Parken in zweiter Reihe und Verkehrschaos. So sieht das Tal aktuell noch aus. © Andreas Gregor

München - Fußgängerzone, autofrei oder doch "nur" autoreduziert? Um diese Begrifflichkeiten gab es gestern einen Streit. Für die weitere Planung für ein weitgehend autofreies Tal stimmte der Stadtrat gestern im Mobilitäts- und Planungsausschuss dann doch.

Auch über das grobe Ziel ist man sich einig: Der 350 Meter lange Straßenzug in der Altstadt soll für Fußgänger künftig so attraktiv wie möglich gestaltet werden. Nachdem Ende Mai bereits die Fußgängerzone bis zur Dienerstraße erweitert wurde, kann nun ein durchgängiger Fußgänger-Bereich vom Hauptbahnhof bis zum Isartor entstehen.

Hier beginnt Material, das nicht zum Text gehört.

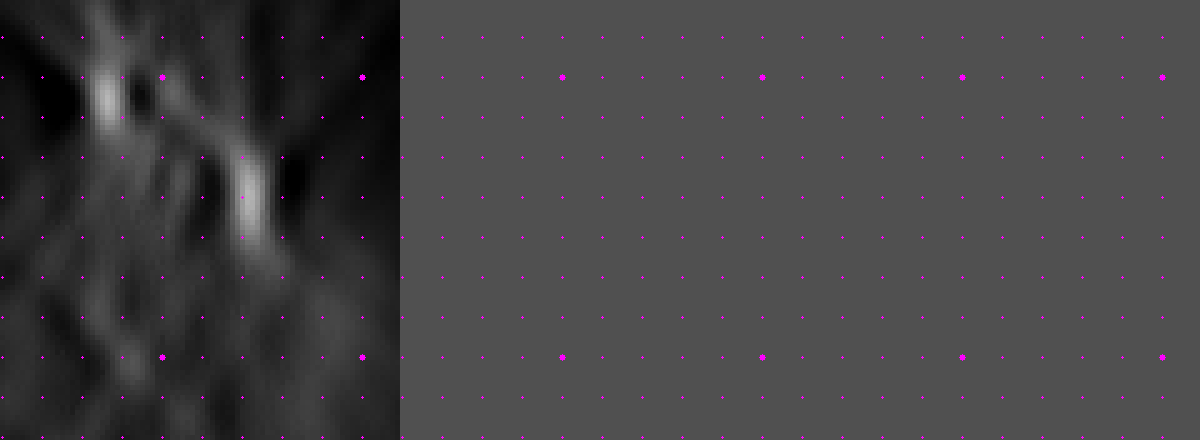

Vor allem Autos sollen dem Tal fernbleiben, Radfahrer, öffentlicher Nahverkehr und Lieferfahrzeuge sollen nach wie vor erlaubt sein. Damit werde die Vision einer "autofreien" Altstadt ein Stück konkreter. Grünen-Fraktionschef Florian Roth bezeichnete das Tal als das "Kern- und Herzprojekt" einer autofreien Altstadt, da es sich um die "Eingangsschneise in die Altstadt" handele.

"Das Tal wird nie eine Fußgängerzone"

CSU-Fraktionschef Manuel Pretzl hatte derweil Probleme mit der Bezeichnung "Fußgängerzone" im Zusammenhang mit dem Tal. Der Grund, so sagt er: "Wenn wir realistisch sind, wird das Tal nie eine Fußgängerzone werden können." Neben ÖPNV gebe es noch einige Hotels und Anwohner-Tiefgaragen, die angefahren werden müssten, so der Fraktionschef.

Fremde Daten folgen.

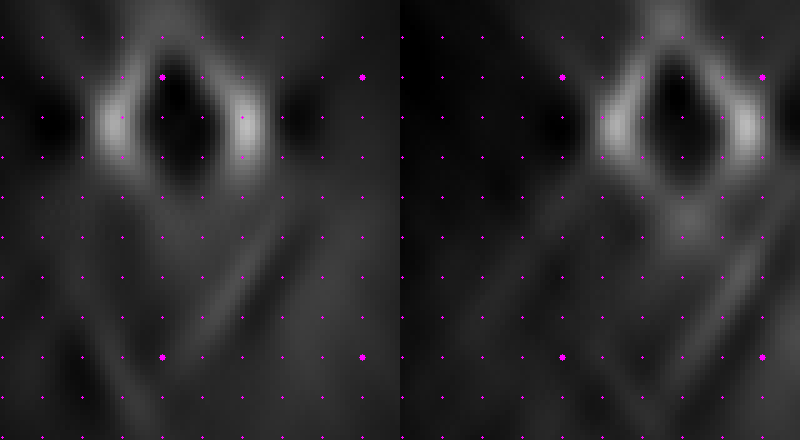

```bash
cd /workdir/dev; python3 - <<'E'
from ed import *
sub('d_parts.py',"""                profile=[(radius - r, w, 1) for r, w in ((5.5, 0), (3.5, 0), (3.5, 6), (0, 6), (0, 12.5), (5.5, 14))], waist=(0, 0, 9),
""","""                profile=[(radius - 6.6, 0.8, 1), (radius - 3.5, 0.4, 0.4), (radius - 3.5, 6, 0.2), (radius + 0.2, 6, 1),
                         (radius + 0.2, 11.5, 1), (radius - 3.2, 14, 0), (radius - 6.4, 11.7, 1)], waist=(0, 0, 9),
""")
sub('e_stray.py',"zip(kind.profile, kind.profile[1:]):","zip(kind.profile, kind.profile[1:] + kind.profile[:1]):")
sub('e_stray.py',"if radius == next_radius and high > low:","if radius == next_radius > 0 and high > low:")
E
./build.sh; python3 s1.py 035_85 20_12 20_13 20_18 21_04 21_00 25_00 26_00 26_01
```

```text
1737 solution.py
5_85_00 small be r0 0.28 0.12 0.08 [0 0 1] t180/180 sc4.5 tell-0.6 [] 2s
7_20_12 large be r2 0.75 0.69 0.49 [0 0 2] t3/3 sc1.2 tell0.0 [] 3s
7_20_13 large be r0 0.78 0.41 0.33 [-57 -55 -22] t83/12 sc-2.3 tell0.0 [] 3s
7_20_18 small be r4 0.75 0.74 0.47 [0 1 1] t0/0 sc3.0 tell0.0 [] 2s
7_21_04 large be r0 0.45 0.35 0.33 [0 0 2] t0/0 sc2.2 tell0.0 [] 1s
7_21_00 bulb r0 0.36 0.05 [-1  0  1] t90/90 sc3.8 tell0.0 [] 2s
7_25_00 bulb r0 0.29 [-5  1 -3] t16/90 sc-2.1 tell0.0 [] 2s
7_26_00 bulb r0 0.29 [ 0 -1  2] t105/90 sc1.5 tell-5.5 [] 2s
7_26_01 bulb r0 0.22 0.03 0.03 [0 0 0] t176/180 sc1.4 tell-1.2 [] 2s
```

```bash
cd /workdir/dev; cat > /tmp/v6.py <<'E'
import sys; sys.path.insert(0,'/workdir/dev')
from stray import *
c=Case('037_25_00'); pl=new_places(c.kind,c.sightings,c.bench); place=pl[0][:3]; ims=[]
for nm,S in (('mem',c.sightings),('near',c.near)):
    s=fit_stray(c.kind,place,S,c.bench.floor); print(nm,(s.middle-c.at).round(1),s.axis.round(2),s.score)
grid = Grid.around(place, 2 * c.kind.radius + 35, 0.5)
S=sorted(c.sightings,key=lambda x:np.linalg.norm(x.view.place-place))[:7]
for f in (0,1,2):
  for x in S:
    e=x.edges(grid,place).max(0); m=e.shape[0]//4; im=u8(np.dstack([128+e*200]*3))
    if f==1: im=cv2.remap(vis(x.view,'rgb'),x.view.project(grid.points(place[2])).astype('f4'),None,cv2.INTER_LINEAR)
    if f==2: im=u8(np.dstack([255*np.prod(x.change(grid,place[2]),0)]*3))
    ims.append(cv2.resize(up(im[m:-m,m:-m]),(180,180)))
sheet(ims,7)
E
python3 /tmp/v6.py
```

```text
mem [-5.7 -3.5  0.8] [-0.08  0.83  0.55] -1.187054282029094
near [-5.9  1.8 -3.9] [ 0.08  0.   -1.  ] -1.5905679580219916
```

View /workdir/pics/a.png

Und FDP-Fraktionschef Jörg Hoffmann sah den Parkplatzwegfall als solchen kritisch. Er nennt in dem Zusammenhang auch die Tiefgarage am Thomas-Wimmer-Ring. Die sei "ein reines Tauschgeschäft zu Ungunsten der Autofahrer". Denn das Parkhaus in der Hildegardstraße wird schließlich abgerissen. "Es werden also tatsächlich immer weniger Stellplätze in der Altstadt. Und mit dieser Vorlage werden es nochmal weniger", schimpfte Hoffmann.

Florian Roth konterte: "Die FDP/Bayernpartei will für jeden Parkplatz kämpfen." Und an Pretzl gerichtet: "Ob nun autoreduziert, autoarm oder autofrei. Das ist doch ein Krampf." Egal wie die Stadträte es nun bezeichnen mögen. Flanierende müssen sich so oder so noch ein bisserl gedulden.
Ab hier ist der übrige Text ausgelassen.